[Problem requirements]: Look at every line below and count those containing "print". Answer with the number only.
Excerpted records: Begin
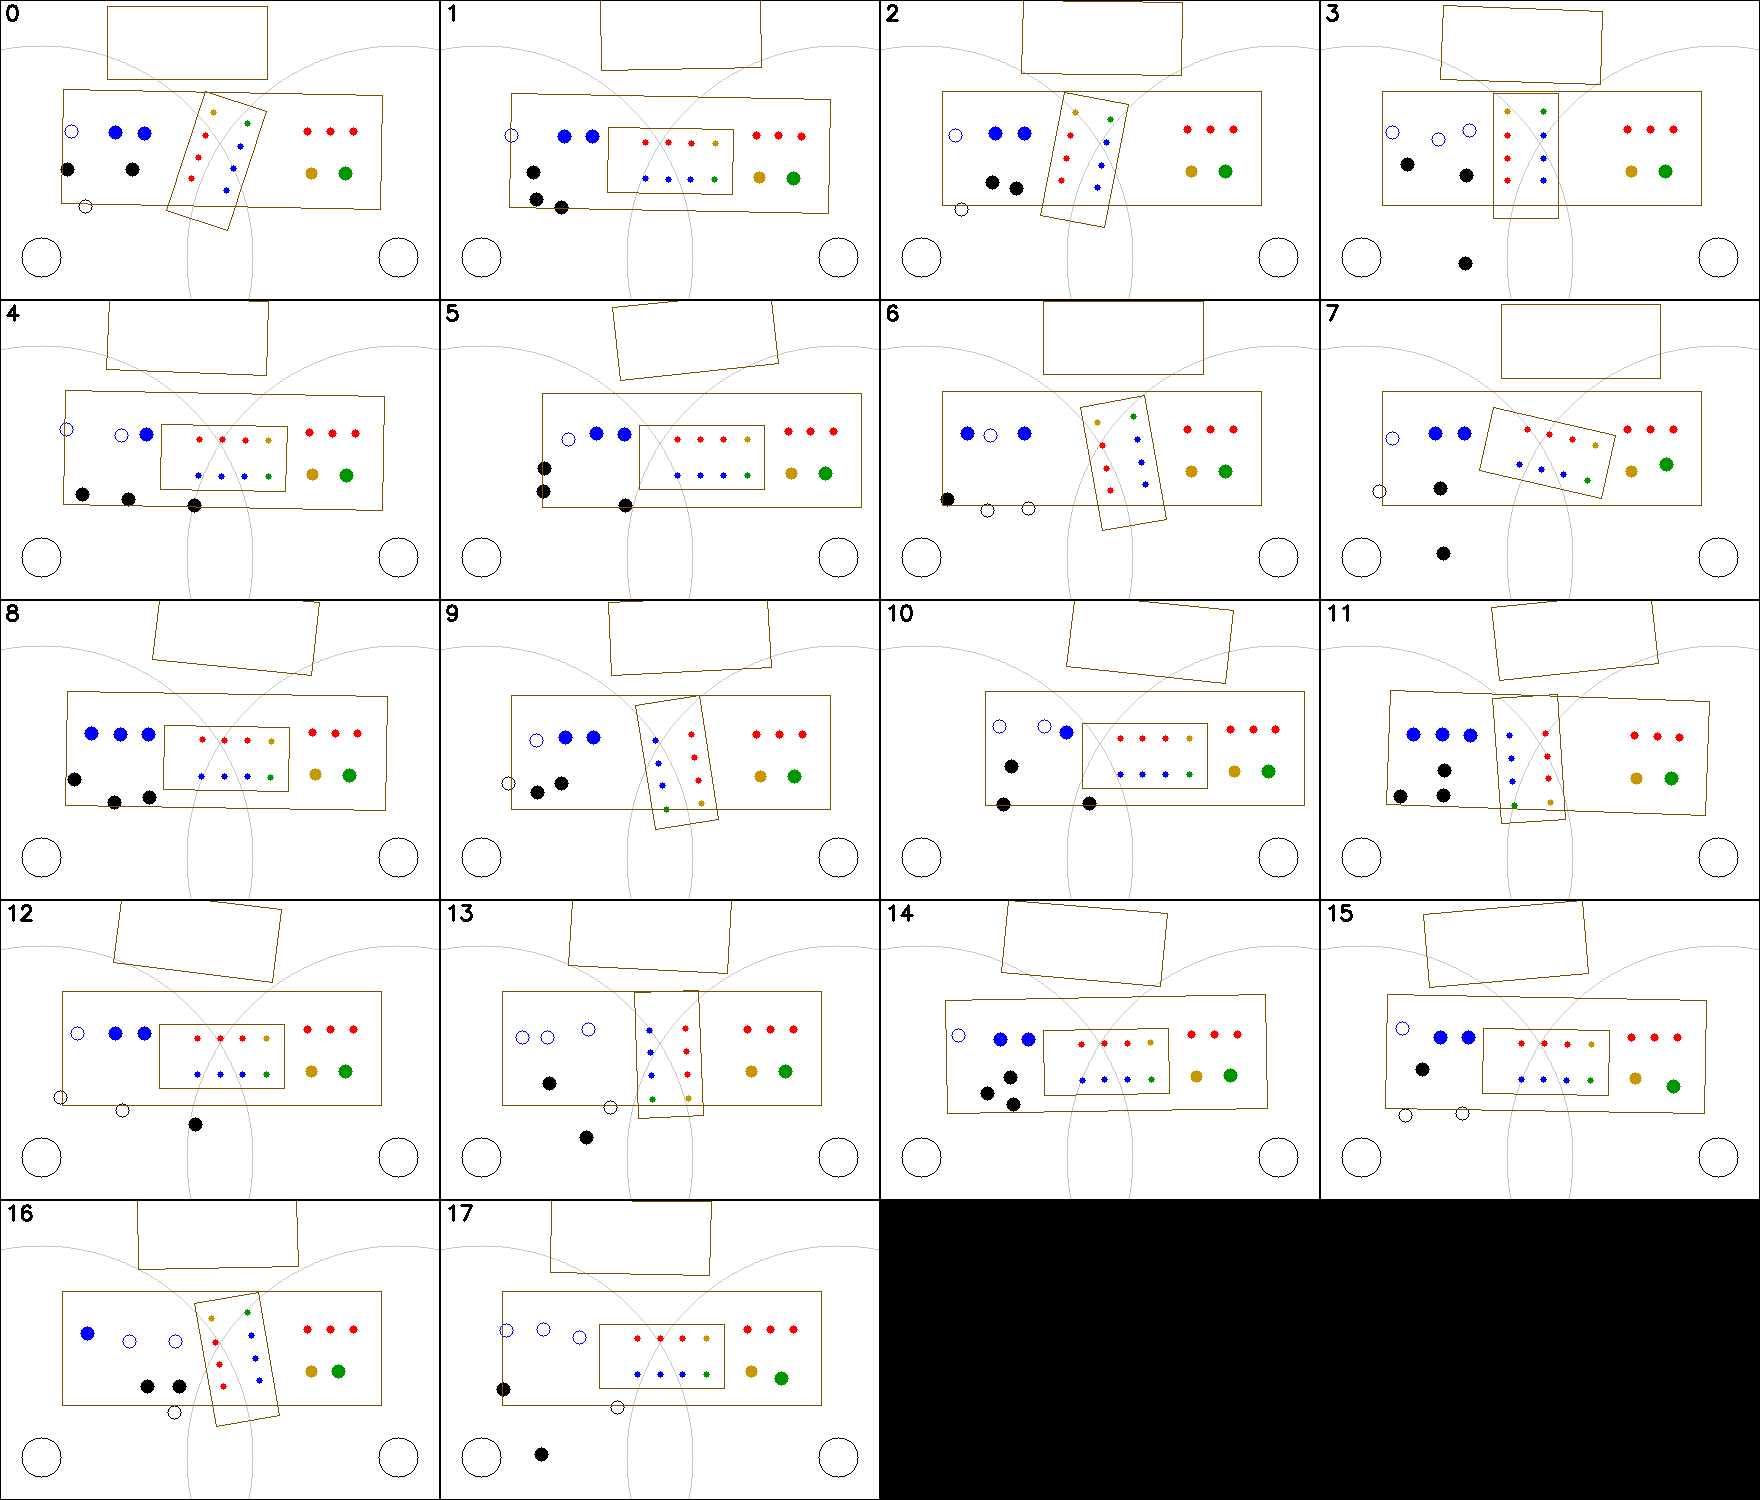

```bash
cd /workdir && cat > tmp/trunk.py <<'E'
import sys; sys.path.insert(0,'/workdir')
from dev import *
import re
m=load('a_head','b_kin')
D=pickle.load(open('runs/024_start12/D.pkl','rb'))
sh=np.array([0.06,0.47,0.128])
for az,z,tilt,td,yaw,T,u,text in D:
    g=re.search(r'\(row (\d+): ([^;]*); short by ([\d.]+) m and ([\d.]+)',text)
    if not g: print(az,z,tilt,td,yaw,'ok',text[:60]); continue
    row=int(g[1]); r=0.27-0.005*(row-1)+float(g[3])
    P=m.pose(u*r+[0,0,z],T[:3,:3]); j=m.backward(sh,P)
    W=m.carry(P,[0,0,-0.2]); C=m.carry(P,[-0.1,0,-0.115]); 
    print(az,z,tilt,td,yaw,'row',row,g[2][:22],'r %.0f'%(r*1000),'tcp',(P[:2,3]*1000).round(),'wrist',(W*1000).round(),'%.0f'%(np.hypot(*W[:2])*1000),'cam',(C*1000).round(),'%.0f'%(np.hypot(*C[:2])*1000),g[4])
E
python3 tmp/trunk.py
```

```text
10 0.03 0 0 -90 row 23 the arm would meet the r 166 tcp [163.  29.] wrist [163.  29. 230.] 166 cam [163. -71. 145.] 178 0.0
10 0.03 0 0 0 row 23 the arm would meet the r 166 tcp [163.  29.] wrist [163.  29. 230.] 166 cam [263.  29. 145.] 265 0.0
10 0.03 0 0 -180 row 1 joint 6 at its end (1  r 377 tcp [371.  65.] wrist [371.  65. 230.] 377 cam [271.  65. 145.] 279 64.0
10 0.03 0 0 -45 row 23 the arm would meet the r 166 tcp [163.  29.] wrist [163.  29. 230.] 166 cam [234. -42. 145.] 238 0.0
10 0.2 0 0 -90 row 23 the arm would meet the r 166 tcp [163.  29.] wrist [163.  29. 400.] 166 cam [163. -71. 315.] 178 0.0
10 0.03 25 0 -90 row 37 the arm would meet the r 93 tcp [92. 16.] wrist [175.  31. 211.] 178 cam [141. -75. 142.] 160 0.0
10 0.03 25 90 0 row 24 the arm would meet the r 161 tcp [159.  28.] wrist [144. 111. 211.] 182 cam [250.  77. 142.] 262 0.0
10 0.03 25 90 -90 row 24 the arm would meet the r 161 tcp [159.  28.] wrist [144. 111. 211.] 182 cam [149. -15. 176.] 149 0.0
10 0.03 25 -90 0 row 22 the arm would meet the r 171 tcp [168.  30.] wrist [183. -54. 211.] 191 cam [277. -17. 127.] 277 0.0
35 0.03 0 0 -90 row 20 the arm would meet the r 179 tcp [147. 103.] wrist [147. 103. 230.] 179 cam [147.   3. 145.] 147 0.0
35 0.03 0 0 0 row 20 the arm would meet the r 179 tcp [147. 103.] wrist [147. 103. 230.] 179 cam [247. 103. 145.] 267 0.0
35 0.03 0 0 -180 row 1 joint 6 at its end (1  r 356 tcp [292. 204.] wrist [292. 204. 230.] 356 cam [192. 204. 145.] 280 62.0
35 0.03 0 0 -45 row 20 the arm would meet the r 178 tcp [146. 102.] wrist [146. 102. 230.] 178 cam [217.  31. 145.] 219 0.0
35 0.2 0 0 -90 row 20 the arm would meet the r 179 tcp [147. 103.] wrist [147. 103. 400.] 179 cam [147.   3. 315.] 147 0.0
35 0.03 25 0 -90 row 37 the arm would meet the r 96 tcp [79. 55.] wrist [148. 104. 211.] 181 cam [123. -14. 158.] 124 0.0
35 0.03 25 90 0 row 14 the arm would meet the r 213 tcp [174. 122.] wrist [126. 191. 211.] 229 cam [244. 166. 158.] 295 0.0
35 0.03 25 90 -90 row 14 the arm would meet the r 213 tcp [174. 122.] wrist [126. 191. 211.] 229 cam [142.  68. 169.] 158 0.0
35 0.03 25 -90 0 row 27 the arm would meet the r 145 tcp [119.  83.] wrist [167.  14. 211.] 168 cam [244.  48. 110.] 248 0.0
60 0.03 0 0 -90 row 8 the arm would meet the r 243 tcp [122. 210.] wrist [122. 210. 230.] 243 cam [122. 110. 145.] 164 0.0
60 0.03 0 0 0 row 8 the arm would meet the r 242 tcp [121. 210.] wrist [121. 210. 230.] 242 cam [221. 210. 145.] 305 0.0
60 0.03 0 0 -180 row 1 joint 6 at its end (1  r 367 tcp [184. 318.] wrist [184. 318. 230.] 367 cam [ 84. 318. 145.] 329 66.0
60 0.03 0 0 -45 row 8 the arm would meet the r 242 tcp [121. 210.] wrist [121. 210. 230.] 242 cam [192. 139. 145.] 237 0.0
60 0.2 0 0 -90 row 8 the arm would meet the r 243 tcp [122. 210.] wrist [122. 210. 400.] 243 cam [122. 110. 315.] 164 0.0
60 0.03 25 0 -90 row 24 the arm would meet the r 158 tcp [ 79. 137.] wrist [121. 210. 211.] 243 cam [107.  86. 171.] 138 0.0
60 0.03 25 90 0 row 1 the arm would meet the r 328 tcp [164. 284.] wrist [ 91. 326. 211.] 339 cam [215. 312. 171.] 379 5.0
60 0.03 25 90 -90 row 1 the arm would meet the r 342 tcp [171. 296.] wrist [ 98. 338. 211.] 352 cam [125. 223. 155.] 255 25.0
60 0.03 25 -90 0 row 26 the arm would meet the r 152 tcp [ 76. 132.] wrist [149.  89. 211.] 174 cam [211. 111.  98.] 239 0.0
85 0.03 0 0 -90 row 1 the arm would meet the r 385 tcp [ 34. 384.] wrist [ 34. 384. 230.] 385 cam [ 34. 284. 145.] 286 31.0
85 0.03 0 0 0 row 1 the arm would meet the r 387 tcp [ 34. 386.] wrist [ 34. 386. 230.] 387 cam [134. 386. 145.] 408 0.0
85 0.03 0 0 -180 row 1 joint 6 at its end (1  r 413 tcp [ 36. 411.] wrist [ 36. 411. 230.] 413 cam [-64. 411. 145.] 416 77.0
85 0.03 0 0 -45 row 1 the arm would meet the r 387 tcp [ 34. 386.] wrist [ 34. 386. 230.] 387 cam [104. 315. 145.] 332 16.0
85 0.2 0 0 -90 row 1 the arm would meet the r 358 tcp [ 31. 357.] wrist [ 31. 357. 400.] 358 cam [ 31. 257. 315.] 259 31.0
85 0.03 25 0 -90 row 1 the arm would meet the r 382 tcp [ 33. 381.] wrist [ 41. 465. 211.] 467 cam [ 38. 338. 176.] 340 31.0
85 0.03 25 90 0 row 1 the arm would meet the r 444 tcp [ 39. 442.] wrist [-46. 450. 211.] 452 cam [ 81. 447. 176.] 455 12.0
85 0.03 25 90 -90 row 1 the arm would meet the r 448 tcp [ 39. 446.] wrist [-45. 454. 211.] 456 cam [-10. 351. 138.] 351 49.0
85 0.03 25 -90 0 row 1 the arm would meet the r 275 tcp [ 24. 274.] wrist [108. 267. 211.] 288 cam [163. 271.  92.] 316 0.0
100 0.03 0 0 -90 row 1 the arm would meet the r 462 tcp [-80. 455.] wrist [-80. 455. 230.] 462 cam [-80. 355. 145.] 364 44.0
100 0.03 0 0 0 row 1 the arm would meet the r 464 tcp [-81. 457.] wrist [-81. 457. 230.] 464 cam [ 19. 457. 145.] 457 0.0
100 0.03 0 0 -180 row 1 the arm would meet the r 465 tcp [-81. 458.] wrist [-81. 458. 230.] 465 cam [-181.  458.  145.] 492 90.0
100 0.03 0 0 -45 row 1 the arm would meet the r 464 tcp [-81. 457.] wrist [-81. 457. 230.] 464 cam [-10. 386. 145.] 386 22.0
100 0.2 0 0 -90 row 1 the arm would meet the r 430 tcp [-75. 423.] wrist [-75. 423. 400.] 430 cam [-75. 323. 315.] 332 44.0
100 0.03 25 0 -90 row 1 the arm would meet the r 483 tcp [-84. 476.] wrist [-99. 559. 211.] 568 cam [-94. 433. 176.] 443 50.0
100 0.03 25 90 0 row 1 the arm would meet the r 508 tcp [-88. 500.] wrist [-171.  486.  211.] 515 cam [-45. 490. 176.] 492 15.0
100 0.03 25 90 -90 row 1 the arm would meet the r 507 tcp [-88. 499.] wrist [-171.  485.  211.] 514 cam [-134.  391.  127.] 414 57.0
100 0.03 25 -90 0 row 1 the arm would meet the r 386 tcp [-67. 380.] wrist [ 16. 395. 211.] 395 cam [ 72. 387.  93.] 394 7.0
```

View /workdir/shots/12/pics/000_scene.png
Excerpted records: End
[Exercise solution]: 2